BMKG mencatat suhu minimum ekstrem terjadi di Manggarai, Nusa Tenggara Timur, dengan suhu mencapai 9,4 derajat Celsius pada 7 Juni 2026. Sementara itu, Wonosobo mengalami suhu rendah hingga 16,9 derajat Celsius pada 8 Juni 2026. Dalam laporan InfoBMKG pada Sabtu, 13 Juni 2026, dijelaskan bahwa fenomena ini berkaitan dengan penguatan Monsun Australia yang membawa massa udara lebih kering dan dingin ke wilayah Indonesia bagian selatan, menimbulkan sensasi udara dingin menusuk pada malam hari.
BMKG juga menyebutkan bahwa dinamika atmosfer global dan regional masih aktif memengaruhi kondisi cuaca di Indonesia. Fenomena El Niño–Southern Oscillation (ENSO) terpantau berada dalam kecenderungan fase hangat di Samudra Pasifik tropis bagian tengah hingga timur, dengan indeks Niño 3.4 positif 0,81 dan SOI minus 22,3. Selain itu, Madden Julian Oscillation (MJO) berada pada fase gelombang yang tetap berpotensi aktif dan memengaruhi pembentukan awan hujan di sejumlah wilayah, terutama Kalimantan dan sebagian kawasan timur Indonesia.
Gelombang atmosfer seperti Kelvin dan Rossby ekuatorial juga turut berkontribusi terhadap peningkatan aktivitas hujan di berbagai wilayah, termasuk Sumatra, Jawa, Kalimantan, Sulawesi, hingga Nusa Tenggara. BMKG mencatat adanya sirkulasi siklonik di Kalimantan Tengah yang memicu pola konvergensi dan perlambatan angin, sehingga meningkatkan potensi hujan lebat di sekitarnya.
Meskipun sebagian wilayah mulai memasuki musim kemarau, BMKG sebelumnya mencatat hujan dengan intensitas tinggi masih terjadi di beberapa daerah.
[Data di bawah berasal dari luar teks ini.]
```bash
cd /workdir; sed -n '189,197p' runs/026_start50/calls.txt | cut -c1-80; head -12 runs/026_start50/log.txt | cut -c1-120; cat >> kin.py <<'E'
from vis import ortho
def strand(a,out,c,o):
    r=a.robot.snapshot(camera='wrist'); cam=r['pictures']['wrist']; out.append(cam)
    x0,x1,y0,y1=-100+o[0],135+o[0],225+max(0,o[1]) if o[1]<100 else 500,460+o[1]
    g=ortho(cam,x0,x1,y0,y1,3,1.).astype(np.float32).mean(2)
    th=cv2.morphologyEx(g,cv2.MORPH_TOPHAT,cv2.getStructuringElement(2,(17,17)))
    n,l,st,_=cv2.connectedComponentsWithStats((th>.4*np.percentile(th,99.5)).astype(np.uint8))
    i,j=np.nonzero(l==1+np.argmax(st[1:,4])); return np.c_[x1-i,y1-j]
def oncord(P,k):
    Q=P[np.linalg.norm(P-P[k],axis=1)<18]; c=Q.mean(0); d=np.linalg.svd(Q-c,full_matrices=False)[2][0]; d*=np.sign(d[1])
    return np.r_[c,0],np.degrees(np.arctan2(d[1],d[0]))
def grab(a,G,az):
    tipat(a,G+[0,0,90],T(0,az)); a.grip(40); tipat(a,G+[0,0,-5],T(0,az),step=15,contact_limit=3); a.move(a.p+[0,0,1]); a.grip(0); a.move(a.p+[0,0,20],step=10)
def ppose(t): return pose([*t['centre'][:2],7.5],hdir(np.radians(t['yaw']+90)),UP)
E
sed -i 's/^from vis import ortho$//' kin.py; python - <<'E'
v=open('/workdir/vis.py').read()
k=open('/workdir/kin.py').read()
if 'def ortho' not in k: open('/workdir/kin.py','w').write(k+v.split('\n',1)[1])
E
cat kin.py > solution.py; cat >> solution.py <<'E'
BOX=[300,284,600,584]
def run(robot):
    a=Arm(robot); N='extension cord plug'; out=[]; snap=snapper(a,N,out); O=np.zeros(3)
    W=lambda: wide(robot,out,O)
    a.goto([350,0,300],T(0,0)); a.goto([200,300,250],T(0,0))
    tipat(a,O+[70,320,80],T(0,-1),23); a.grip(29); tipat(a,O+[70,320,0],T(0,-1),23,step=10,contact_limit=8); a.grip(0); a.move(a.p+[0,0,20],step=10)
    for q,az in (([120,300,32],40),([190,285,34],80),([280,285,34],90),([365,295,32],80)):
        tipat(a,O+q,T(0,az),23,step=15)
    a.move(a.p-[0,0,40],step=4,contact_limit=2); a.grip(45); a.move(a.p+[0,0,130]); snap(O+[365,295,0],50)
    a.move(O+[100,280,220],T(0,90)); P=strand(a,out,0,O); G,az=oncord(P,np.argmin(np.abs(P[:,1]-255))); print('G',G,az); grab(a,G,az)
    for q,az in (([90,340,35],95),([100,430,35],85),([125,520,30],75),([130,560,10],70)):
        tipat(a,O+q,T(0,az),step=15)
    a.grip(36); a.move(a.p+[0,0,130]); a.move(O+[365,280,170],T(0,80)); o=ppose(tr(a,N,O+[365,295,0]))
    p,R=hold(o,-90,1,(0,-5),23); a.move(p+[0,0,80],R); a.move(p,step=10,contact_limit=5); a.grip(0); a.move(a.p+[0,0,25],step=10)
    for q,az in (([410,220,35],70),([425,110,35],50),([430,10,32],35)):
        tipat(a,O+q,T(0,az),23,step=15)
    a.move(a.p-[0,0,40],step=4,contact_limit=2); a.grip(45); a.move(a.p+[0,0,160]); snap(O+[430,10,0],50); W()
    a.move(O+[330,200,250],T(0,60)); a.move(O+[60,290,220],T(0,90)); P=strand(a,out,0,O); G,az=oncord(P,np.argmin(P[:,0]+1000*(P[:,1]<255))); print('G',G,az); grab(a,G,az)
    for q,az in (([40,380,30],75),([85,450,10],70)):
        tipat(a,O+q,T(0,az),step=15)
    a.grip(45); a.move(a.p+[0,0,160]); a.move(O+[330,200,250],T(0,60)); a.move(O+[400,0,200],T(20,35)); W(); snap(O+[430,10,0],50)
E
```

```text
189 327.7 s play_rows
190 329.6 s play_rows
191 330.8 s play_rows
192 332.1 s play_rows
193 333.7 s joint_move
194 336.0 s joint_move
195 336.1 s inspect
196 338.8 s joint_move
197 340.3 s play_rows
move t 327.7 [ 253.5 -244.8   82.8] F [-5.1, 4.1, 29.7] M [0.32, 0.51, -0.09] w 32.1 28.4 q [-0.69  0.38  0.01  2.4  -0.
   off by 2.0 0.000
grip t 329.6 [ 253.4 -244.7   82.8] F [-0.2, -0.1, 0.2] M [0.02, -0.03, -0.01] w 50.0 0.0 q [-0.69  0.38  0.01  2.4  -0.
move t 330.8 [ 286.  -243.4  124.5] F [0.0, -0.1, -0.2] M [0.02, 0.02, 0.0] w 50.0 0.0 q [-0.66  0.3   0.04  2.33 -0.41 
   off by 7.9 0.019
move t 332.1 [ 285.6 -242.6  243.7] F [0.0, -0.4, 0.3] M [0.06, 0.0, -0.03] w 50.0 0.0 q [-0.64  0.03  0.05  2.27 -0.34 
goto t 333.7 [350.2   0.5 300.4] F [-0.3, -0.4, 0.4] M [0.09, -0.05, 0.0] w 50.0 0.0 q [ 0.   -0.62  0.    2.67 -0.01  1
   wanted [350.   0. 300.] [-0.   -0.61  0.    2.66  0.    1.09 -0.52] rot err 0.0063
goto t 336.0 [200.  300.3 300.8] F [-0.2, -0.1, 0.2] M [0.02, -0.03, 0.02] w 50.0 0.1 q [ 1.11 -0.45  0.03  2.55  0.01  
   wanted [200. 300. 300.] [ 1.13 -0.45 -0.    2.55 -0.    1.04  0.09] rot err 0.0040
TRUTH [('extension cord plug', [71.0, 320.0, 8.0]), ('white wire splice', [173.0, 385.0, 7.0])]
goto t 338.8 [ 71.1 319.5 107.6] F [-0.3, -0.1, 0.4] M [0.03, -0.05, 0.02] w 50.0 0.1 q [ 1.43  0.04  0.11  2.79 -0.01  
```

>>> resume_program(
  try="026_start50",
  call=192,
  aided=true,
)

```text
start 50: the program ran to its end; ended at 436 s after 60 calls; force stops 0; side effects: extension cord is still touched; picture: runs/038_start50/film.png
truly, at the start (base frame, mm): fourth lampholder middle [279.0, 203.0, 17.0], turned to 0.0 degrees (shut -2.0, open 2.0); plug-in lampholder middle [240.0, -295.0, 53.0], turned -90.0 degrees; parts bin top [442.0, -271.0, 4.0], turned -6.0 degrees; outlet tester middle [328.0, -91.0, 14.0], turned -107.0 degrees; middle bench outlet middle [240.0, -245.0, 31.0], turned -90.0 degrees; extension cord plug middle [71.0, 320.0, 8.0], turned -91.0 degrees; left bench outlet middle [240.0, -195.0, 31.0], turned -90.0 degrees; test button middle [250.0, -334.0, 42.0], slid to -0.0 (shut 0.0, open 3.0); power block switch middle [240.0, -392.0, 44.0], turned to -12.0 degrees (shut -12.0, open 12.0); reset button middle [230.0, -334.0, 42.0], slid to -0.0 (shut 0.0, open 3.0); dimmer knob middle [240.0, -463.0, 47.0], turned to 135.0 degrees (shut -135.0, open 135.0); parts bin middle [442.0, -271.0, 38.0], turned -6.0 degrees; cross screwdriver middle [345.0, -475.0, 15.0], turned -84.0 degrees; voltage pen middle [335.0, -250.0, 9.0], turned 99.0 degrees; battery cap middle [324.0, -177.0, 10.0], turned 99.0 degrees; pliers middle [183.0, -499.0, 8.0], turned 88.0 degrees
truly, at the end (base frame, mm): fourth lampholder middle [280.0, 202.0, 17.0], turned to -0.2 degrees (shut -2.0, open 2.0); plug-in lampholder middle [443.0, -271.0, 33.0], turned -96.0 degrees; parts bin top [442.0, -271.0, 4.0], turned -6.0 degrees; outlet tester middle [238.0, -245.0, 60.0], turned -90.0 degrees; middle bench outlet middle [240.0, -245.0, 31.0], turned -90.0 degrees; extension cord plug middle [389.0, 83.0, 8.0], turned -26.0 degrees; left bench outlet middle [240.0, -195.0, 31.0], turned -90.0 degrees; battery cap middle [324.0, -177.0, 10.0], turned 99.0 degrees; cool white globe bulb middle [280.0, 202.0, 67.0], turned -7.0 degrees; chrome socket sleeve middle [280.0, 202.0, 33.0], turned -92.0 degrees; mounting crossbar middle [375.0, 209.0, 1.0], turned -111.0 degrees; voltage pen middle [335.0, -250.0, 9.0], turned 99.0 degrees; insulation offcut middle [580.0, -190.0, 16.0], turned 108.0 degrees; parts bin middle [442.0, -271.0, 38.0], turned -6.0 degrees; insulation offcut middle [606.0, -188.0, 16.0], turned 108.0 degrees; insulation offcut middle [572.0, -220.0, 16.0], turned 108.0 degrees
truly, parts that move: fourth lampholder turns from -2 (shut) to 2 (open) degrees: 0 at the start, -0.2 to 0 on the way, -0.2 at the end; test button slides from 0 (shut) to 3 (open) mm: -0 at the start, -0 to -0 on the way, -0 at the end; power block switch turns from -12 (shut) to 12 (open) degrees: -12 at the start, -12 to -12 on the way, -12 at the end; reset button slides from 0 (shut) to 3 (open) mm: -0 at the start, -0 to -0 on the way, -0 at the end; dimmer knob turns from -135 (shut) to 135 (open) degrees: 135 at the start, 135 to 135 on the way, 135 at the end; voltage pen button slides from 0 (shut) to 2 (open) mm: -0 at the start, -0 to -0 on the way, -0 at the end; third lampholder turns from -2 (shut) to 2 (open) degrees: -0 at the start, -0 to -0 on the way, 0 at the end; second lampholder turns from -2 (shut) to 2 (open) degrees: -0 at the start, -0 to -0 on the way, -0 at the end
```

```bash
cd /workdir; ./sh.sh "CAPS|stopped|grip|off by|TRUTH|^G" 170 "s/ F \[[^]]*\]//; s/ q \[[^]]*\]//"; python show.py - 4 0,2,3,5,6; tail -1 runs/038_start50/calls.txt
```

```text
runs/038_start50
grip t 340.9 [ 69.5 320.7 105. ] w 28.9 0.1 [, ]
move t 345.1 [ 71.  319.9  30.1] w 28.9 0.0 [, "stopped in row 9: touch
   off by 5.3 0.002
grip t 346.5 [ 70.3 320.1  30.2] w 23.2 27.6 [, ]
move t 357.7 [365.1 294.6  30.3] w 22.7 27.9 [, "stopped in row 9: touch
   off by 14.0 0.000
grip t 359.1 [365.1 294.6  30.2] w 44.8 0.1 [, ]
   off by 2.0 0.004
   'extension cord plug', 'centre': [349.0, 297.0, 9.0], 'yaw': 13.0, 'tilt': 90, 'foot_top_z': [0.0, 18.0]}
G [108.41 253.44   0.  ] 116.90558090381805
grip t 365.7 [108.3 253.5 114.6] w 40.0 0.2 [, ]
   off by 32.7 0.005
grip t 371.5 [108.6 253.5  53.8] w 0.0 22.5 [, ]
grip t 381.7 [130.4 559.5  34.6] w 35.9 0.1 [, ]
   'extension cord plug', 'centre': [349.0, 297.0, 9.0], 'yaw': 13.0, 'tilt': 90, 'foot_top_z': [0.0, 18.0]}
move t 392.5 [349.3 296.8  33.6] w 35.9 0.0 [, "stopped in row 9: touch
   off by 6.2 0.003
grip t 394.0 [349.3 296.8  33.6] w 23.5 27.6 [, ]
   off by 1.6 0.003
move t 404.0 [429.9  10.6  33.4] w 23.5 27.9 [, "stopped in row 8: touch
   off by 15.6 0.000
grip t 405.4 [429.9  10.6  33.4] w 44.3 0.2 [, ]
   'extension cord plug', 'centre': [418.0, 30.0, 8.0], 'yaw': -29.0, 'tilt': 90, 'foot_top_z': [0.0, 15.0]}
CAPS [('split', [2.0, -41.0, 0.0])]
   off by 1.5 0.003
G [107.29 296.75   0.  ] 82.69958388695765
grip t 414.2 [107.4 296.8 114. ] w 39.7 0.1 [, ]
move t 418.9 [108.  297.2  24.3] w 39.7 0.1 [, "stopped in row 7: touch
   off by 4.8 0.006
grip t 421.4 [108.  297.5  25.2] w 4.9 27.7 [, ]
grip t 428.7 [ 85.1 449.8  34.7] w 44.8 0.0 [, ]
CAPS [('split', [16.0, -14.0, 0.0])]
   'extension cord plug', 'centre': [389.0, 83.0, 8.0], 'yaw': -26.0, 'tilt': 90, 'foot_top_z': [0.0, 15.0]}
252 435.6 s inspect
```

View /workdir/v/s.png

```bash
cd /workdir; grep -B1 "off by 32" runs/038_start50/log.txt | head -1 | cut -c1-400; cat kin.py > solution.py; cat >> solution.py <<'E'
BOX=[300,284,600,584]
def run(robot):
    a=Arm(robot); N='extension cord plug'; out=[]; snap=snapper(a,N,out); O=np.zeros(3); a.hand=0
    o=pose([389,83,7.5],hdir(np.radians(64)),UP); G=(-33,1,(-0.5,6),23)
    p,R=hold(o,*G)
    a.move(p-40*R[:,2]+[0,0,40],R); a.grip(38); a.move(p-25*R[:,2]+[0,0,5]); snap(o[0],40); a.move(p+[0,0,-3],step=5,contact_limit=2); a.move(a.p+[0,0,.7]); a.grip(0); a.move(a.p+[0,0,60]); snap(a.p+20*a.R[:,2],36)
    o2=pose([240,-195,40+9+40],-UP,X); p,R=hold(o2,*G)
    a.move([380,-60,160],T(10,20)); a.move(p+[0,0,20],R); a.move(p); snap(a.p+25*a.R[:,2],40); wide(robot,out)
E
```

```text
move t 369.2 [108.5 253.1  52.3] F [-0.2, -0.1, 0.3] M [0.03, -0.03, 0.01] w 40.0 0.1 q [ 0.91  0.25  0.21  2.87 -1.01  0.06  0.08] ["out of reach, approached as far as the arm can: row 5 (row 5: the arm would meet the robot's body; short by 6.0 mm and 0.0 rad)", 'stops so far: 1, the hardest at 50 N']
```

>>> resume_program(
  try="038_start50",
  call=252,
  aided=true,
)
Pada periode 8–10 Juni 2026, curah hujan cukup signifikan terjadi di Sumatra Barat dengan 128 mm/hari, Kalimantan Timur 108 mm/hari, Kalimantan Tengah 101 mm/hari, Papua Tengah 94 mm/hari, dan Riau 71 mm/hari.
BMKG memperkirakan bahwa dalam periode 12–18 Juni 2026, kondisi cuaca umumnya akan berada pada kategori cerah berawan hingga hujan lebat. Sejumlah wilayah masih berpotensi mengalami hujan lebat hingga sangat lebat yang dapat disertai kilat, petir, dan angin kencang. Wilayah yang masuk kategori waspada lain Sumatra Utara, Kepulauan Bangka Belitung, Banten, Jawa Barat, Sulawesi, serta Papua Pegunungan.
Melalui keterangan resminya, BMKG mengimbau masyarakat untuk tetap waspada terhadap perubahan cuaca yang dapat terjadi secara cepat. Masyarakat juga diminta menjaga kondisi tubuh selama musim kemarau dengan mencukupi kebutuhan cairan, menghemat air, serta menggunakan pelindung saat beraktivitas di luar ruangan. BMKG menegaskan pentingnya pemantauan informasi cuaca secara berkala melalui kanal resmi seperti situs BMKG, aplikasi Info BMKG, serta media sosial resmi lembaga tersebut. “Cuaca dapat berubah sewaktu-waktu. Masyarakat diharapkan tetap siaga terhadap potensi hujan lebat, petir, dan angin kencang yang dapat memicu bencana hidrometeorologi,” demikian imbauan BMKG.